Ray Dalio, the founder of Bridgewater Associates, has expressed concerns that the risks to U.S. Treasurys are higher than what Moody’s recent credit rating downgrade suggests. Dalio argues that the possibility of the federal government printing money to pay its debt could lead to a devaluation of the dollar and significant losses for bondholders. “You should know that credit ratings understate credit risks because they only rate the risk of the government not paying its debt,” Dalio said.
“They don’t include the greater risk that countries in debt will print money to pay their debts, thereby causing holders of the bonds to suffer losses from the decreased value of the money they’re getting.”
Moody’s downgraded the U.S. credit rating by one notch to Aa1 from Aaa on Friday, citing the growing budget deficit and soaring interest payments on the federal debt.

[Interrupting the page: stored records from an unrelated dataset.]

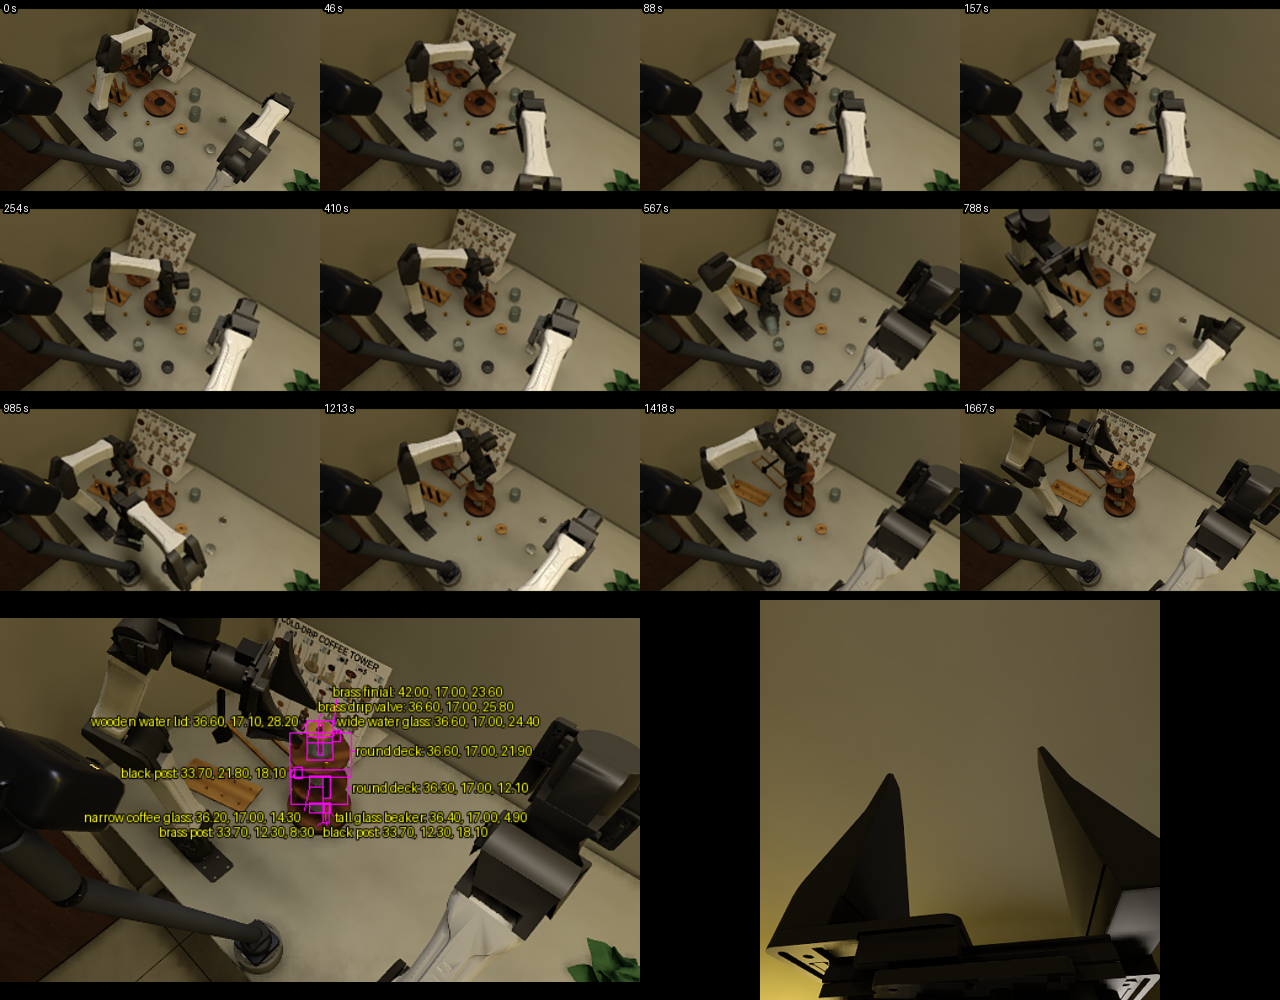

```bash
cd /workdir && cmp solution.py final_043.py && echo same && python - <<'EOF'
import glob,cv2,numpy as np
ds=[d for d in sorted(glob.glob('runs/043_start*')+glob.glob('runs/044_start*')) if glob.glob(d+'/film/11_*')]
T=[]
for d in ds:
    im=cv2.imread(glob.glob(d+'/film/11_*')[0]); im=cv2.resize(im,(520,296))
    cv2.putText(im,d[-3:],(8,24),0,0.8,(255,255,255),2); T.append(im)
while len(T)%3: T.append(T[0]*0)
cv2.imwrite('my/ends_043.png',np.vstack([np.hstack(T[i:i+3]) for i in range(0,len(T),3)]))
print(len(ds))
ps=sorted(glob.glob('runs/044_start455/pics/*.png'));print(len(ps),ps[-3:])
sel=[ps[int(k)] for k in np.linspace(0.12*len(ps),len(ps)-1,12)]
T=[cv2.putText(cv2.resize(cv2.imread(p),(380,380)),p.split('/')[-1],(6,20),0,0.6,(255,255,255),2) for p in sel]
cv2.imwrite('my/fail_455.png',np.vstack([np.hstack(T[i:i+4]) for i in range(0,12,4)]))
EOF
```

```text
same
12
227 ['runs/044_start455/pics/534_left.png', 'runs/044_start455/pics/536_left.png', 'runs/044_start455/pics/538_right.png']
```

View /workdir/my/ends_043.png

This move followed similar downgrades by the other two major credit agencies. The downgrade led to a sharp increase in yields, with the 30-year Treasury bond yield spiking to 4.995% and the 10-year note yield climbing to 4.521%.

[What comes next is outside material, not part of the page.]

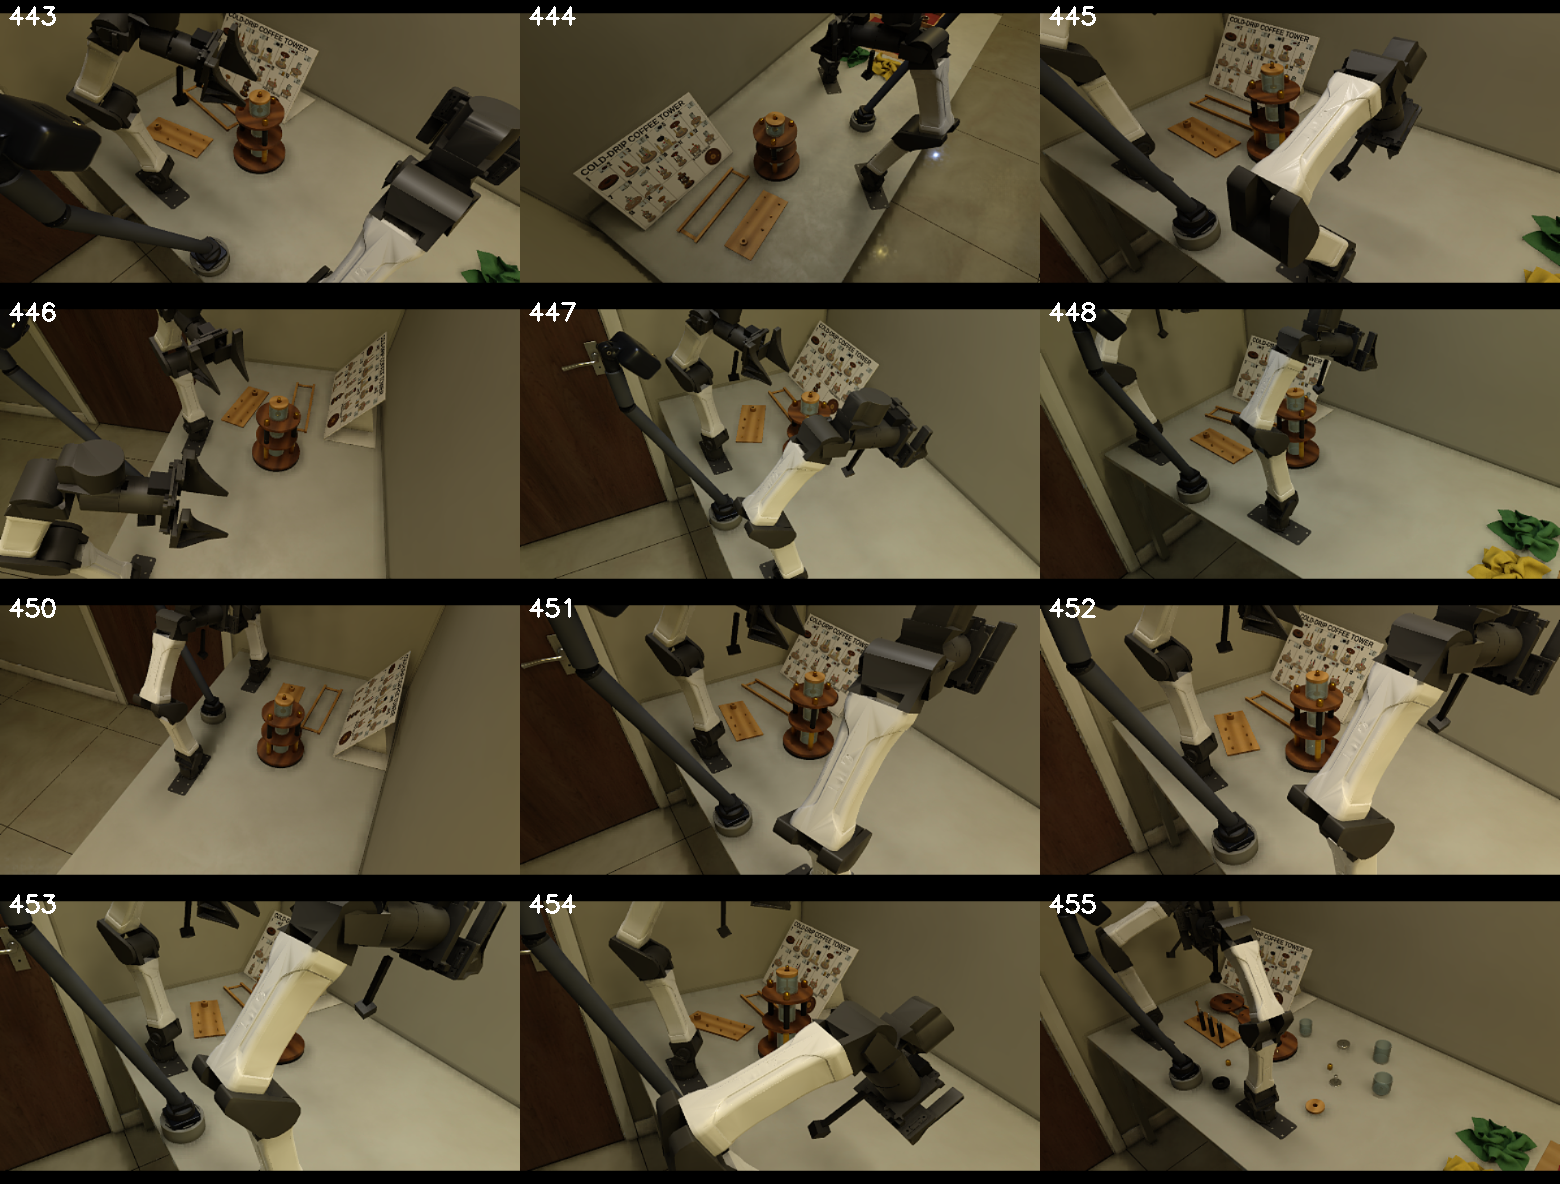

Dalio’s critique on credit risks
“In simple terms, for those who care about the value of their money, the risks for U.S. government debt are greater than the rating agencies are conveying,” Dalio emphasized. Bridgewater’s assets under management dropped 18% in 2024 to approximately $92 billion, down from a peak of $150 billion in 2021.
Dalio’s warning comes amid growing concerns about the U.S. government’s fiscal trajectory and the potential impact on financial markets. Investors are closely monitoring developments in Washington and the Federal Reserve’s response to the evolving economic landscape. As the debate over the risks to U.S. Treasurys continues, market participants will be watching for any further signs of volatility or shifts in investor sentiment.
The implications of Dalio’s assessment and the recent credit rating downgrades could have far-reaching consequences for the global financial system.